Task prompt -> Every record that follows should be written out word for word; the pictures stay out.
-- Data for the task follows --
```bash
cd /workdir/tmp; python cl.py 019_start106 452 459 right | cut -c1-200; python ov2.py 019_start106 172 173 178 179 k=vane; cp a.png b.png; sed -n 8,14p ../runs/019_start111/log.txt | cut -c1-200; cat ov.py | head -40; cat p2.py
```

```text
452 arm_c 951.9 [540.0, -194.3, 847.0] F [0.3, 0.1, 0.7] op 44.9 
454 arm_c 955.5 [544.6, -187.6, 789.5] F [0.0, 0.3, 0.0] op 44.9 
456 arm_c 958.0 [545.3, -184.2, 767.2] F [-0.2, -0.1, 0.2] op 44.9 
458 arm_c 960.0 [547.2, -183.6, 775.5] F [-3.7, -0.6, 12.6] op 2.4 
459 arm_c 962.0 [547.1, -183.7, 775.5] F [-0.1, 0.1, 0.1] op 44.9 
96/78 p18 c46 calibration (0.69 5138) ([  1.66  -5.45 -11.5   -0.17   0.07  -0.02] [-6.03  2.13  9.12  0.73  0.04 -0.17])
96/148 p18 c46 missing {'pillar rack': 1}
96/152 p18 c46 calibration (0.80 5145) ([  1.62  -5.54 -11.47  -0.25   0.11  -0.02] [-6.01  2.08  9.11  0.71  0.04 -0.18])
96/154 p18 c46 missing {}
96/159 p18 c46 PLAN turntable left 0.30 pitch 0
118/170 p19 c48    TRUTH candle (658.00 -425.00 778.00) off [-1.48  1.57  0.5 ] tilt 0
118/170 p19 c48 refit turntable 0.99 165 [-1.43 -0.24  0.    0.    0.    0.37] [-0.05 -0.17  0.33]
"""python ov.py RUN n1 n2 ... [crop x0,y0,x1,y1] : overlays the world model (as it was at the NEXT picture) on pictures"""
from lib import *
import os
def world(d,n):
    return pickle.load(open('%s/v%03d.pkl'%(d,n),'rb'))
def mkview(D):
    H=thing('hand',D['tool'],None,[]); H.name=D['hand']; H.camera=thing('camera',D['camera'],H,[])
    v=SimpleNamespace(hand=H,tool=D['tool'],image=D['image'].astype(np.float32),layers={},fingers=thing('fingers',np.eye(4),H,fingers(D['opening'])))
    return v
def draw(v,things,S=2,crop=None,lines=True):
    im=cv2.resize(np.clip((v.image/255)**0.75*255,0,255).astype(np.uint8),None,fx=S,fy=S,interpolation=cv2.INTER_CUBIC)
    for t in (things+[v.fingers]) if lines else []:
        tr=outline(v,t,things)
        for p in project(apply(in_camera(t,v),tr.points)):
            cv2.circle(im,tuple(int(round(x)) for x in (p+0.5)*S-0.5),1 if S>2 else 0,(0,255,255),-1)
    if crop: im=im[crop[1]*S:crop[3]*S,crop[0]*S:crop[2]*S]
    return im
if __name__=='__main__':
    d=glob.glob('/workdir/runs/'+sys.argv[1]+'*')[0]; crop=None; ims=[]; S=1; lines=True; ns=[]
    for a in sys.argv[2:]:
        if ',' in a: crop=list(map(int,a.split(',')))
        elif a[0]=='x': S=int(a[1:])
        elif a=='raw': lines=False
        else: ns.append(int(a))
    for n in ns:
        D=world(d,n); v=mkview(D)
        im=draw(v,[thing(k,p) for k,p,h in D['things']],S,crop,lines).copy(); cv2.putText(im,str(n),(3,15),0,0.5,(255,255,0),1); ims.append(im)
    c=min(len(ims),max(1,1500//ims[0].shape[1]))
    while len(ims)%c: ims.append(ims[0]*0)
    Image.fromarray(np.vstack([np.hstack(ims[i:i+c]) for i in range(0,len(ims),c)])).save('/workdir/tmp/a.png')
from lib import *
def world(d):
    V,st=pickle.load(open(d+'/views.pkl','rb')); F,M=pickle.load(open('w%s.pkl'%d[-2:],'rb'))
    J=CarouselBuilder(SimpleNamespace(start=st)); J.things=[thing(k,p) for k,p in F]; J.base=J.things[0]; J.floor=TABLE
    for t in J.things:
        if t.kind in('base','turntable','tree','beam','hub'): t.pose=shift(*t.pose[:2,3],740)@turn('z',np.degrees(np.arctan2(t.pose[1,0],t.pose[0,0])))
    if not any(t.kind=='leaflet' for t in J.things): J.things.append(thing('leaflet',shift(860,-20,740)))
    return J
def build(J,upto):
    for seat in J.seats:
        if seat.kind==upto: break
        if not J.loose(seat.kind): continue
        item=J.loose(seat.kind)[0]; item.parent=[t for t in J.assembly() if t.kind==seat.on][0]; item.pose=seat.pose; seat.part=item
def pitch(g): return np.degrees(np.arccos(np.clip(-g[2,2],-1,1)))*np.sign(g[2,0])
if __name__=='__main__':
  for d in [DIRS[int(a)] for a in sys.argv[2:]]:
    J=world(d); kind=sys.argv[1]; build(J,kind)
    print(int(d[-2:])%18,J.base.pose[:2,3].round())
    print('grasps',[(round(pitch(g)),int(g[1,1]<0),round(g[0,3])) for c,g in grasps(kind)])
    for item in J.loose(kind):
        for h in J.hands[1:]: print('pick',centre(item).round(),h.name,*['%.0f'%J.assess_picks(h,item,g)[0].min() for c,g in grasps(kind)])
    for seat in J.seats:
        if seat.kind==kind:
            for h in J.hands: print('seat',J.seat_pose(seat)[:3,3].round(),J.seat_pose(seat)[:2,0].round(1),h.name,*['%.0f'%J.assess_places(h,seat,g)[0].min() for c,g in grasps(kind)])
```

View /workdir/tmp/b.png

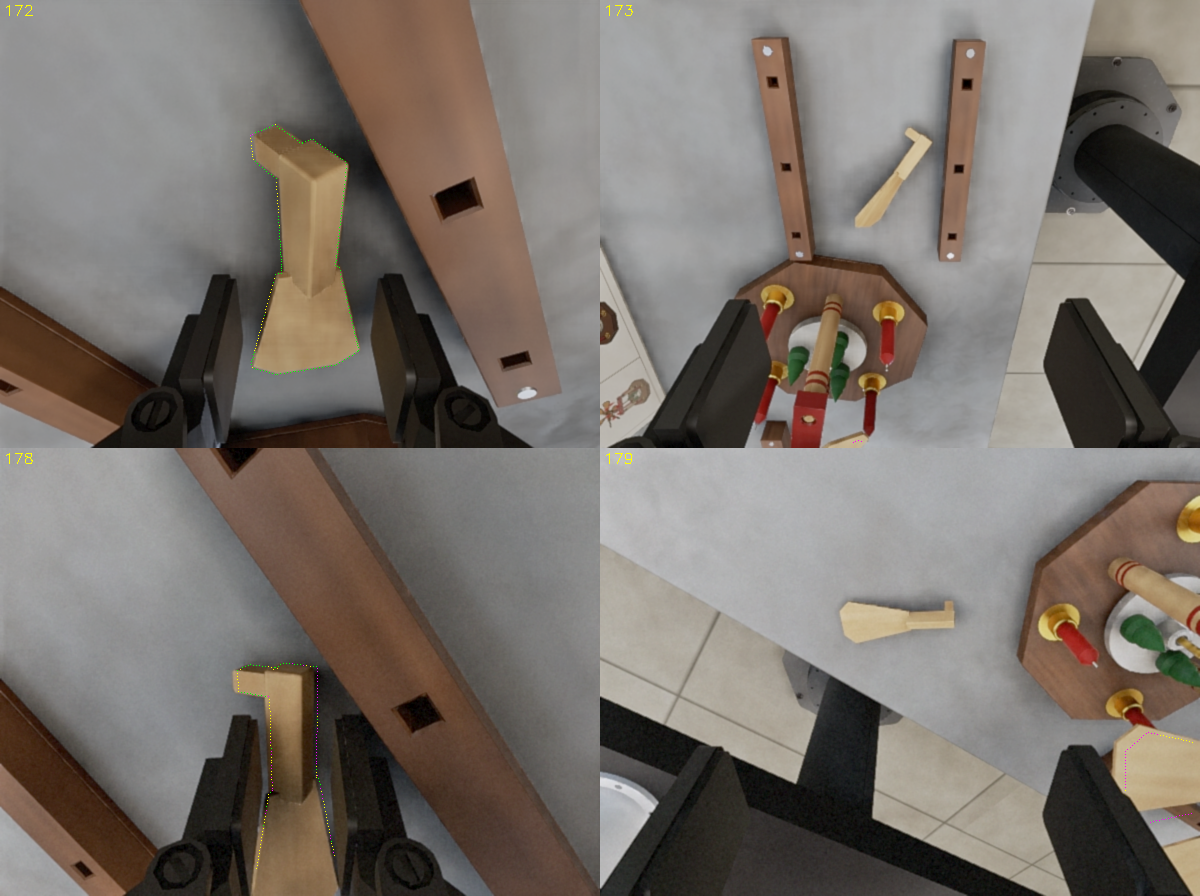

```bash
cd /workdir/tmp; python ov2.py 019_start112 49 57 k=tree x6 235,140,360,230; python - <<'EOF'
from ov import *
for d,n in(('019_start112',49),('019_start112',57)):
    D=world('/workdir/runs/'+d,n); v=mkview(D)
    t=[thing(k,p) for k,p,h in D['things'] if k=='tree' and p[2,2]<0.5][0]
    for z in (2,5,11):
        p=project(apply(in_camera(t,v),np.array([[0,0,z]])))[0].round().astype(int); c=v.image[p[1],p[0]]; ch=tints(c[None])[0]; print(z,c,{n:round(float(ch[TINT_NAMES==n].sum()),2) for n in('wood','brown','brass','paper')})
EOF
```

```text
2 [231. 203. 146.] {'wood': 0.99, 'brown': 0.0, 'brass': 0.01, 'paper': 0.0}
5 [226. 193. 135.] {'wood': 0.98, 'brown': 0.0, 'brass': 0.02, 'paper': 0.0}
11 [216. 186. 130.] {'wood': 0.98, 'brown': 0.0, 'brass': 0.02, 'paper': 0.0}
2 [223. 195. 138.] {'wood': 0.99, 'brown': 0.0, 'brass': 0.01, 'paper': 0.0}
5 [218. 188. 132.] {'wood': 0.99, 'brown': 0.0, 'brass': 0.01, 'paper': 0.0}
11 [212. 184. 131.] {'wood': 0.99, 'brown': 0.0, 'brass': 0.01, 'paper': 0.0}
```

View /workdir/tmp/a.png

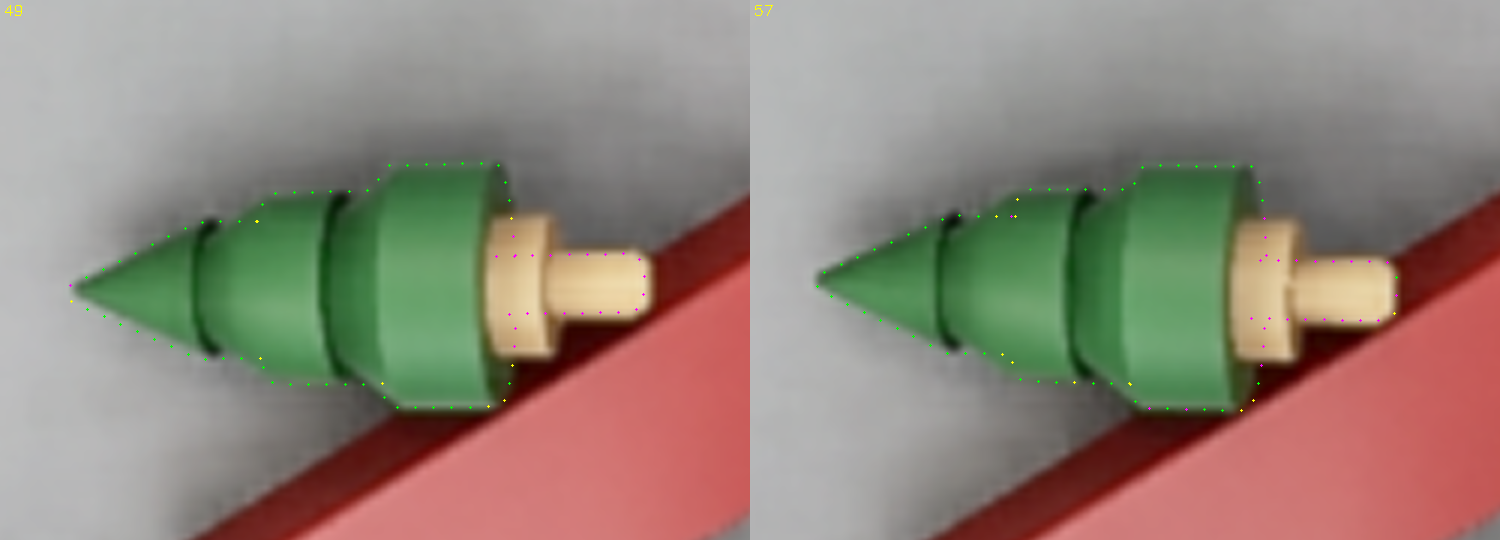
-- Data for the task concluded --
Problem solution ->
```bash
cd /workdir/tmp; python cl.py 019_start106 452 459 right | cut -c1-200; python ov2.py 019_start106 172 173 178 179 k=vane; cp a.png b.png; sed -n 8,14p ../runs/019_start111/log.txt | cut -c1-200; cat ov.py | head -40; cat p2.py
```

```text
452 arm_c 951.9 [540.0, -194.3, 847.0] F [0.3, 0.1, 0.7] op 44.9 
454 arm_c 955.5 [544.6, -187.6, 789.5] F [0.0, 0.3, 0.0] op 44.9 
456 arm_c 958.0 [545.3, -184.2, 767.2] F [-0.2, -0.1, 0.2] op 44.9 
458 arm_c 960.0 [547.2, -183.6, 775.5] F [-3.7, -0.6, 12.6] op 2.4 
459 arm_c 962.0 [547.1, -183.7, 775.5] F [-0.1, 0.1, 0.1] op 44.9 
96/78 p18 c46 calibration (0.69 5138) ([  1.66  -5.45 -11.5   -0.17   0.07  -0.02] [-6.03  2.13  9.12  0.73  0.04 -0.17])
96/148 p18 c46 missing {'pillar rack': 1}
96/152 p18 c46 calibration (0.80 5145) ([  1.62  -5.54 -11.47  -0.25   0.11  -0.02] [-6.01  2.08  9.11  0.71  0.04 -0.18])
96/154 p18 c46 missing {}
96/159 p18 c46 PLAN turntable left 0.30 pitch 0
118/170 p19 c48    TRUTH candle (658.00 -425.00 778.00) off [-1.48  1.57  0.5 ] tilt 0
118/170 p19 c48 refit turntable 0.99 165 [-1.43 -0.24  0.    0.    0.    0.37] [-0.05 -0.17  0.33]
"""python ov.py RUN n1 n2 ... [crop x0,y0,x1,y1] : overlays the world model (as it was at the NEXT picture) on pictures"""
from lib import *
import os
def world(d,n):
    return pickle.load(open('%s/v%03d.pkl'%(d,n),'rb'))
def mkview(D):
    H=thing('hand',D['tool'],None,[]); H.name=D['hand']; H.camera=thing('camera',D['camera'],H,[])
    v=SimpleNamespace(hand=H,tool=D['tool'],image=D['image'].astype(np.float32),layers={},fingers=thing('fingers',np.eye(4),H,fingers(D['opening'])))
    return v
def draw(v,things,S=2,crop=None,lines=True):
    im=cv2.resize(np.clip((v.image/255)**0.75*255,0,255).astype(np.uint8),None,fx=S,fy=S,interpolation=cv2.INTER_CUBIC)
    for t in (things+[v.fingers]) if lines else []:
        tr=outline(v,t,things)
        for p in project(apply(in_camera(t,v),tr.points)):
            cv2.circle(im,tuple(int(round(x)) for x in (p+0.5)*S-0.5),1 if S>2 else 0,(0,255,255),-1)
    if crop: im=im[crop[1]*S:crop[3]*S,crop[0]*S:crop[2]*S]
    return im
if __name__=='__main__':
    d=glob.glob('/workdir/runs/'+sys.argv[1]+'*')[0]; crop=None; ims=[]; S=1; lines=True; ns=[]
    for a in sys.argv[2:]:
        if ',' in a: crop=list(map(int,a.split(',')))
        elif a[0]=='x': S=int(a[1:])
        elif a=='raw': lines=False
        else: ns.append(int(a))
    for n in ns:
        D=world(d,n); v=mkview(D)
        im=draw(v,[thing(k,p) for k,p,h in D['things']],S,crop,lines).copy(); cv2.putText(im,str(n),(3,15),0,0.5,(255,255,0),1); ims.append(im)
    c=min(len(ims),max(1,1500//ims[0].shape[1]))
    while len(ims)%c: ims.append(ims[0]*0)
    Image.fromarray(np.vstack([np.hstack(ims[i:i+c]) for i in range(0,len(ims),c)])).save('/workdir/tmp/a.png')
from lib import *
def world(d):
    V,st=pickle.load(open(d+'/views.pkl','rb')); F,M=pickle.load(open('w%s.pkl'%d[-2:],'rb'))
    J=CarouselBuilder(SimpleNamespace(start=st)); J.things=[thing(k,p) for k,p in F]; J.base=J.things[0]; J.floor=TABLE
    for t in J.things:
        if t.kind in('base','turntable','tree','beam','hub'): t.pose=shift(*t.pose[:2,3],740)@turn('z',np.degrees(np.arctan2(t.pose[1,0],t.pose[0,0])))
    if not any(t.kind=='leaflet' for t in J.things): J.things.append(thing('leaflet',shift(860,-20,740)))
    return J
def build(J,upto):
    for seat in J.seats:
        if seat.kind==upto: break
        if not J.loose(seat.kind): continue
        item=J.loose(seat.kind)[0]; item.parent=[t for t in J.assembly() if t.kind==seat.on][0]; item.pose=seat.pose; seat.part=item
def pitch(g): return np.degrees(np.arccos(np.clip(-g[2,2],-1,1)))*np.sign(g[2,0])
if __name__=='__main__':
  for d in [DIRS[int(a)] for a in sys.argv[2:]]:
    J=world(d); kind=sys.argv[1]; build(J,kind)
    print(int(d[-2:])%18,J.base.pose[:2,3].round())
    print('grasps',[(round(pitch(g)),int(g[1,1]<0),round(g[0,3])) for c,g in grasps(kind)])
    for item in J.loose(kind):
        for h in J.hands[1:]: print('pick',centre(item).round(),h.name,*['%.0f'%J.assess_picks(h,item,g)[0].min() for c,g in grasps(kind)])
    for seat in J.seats:
        if seat.kind==kind:
            for h in J.hands: print('seat',J.seat_pose(seat)[:3,3].round(),J.seat_pose(seat)[:2,0].round(1),h.name,*['%.0f'%J.assess_places(h,seat,g)[0].min() for c,g in grasps(kind)])
```

View /workdir/tmp/b.png


```bash
cd /workdir/tmp; python ov2.py 019_start112 49 57 k=tree x6 235,140,360,230; python - <<'EOF'
from ov import *
for d,n in(('019_start112',49),('019_start112',57)):
    D=world('/workdir/runs/'+d,n); v=mkview(D)
    t=[thing(k,p) for k,p,h in D['things'] if k=='tree' and p[2,2]<0.5][0]
    for z in (2,5,11):
        p=project(apply(in_camera(t,v),np.array([[0,0,z]])))[0].round().astype(int); c=v.image[p[1],p[0]]; ch=tints(c[None])[0]; print(z,c,{n:round(float(ch[TINT_NAMES==n].sum()),2) for n in('wood','brown','brass','paper')})
EOF
```

```text
2 [231. 203. 146.] {'wood': 0.99, 'brown': 0.0, 'brass': 0.01, 'paper': 0.0}
5 [226. 193. 135.] {'wood': 0.98, 'brown': 0.0, 'brass': 0.02, 'paper': 0.0}
11 [216. 186. 130.] {'wood': 0.98, 'brown': 0.0, 'brass': 0.02, 'paper': 0.0}
2 [223. 195. 138.] {'wood': 0.99, 'brown': 0.0, 'brass': 0.01, 'paper': 0.0}
5 [218. 188. 132.] {'wood': 0.99, 'brown': 0.0, 'brass': 0.01, 'paper': 0.0}
11 [212. 184. 131.] {'wood': 0.99, 'brown': 0.0, 'brass': 0.01, 'paper': 0.0}
```

View /workdir/tmp/a.png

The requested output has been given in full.